17 A further argument submitted for the appellant was to the effect that the Tribunal had failed to comply with the requirements of s 357A and the following provisions of the Act by not permitting the appellant to have an adjournment within which to consider the transcript of evidence. Again, this submission fails in that there is no sufficient factual basis to establish that the transcript was not provided to the appellant prior to the hearing. Furthermore, this was not a matter which was raised or argued before the Magistrate and again was a matter which, had it been raised, may have entitled the respondent to investigate and adduce further material. I am assured by counsel for the respondent that such a course would have been considered and at least an investigation made as to the timing of, and circumstances surrounding, the making available to the appellant of the details of his academic record.
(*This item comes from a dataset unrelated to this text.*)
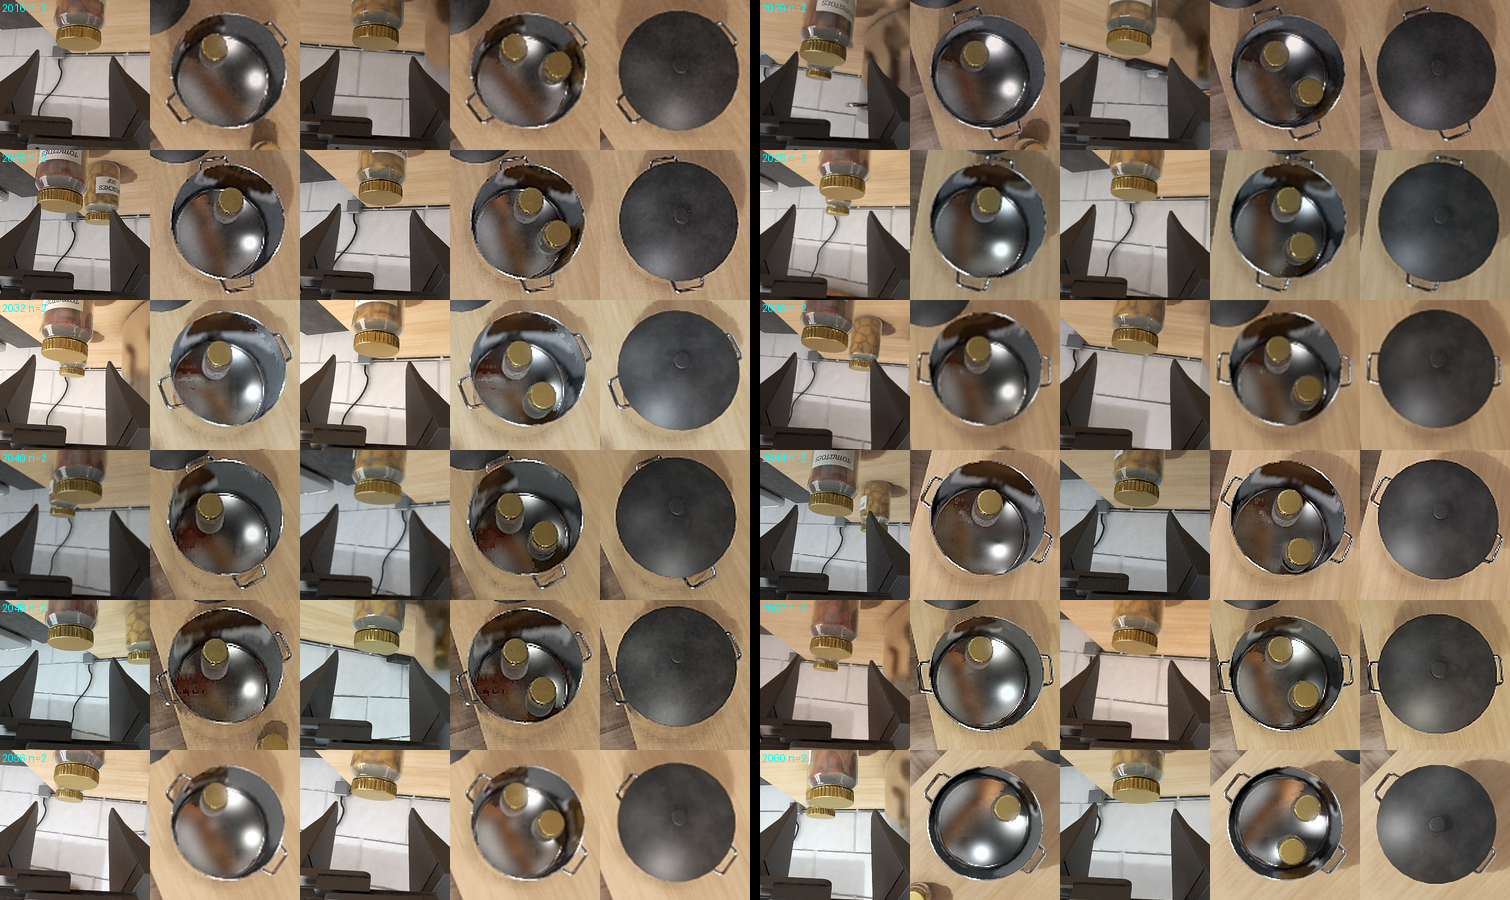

This is not an area of dispute that the appellant should now be permitted to raise having regard to the way in which the matter was argued below and in view of the effect that it was not foreshadowed on the appeal.
18 For the above reasons, the additional submissions which fall outside the terms of the Notice of Appeal should not be permitted, because they were not advanced before the Magistrate and also because it would now be unfair to allow these matters to be raised in the absence of an opportunity by the Minister to meet the factual basis on which they depend.
19 Accordingly, the order I make is that the appeal in this case is dismissed with costs.
I certify that the preceding nineteen (19) numbered paragraphs are a true copy of the Reasons for Judgment herein of the Honourable Justice Tamberlin.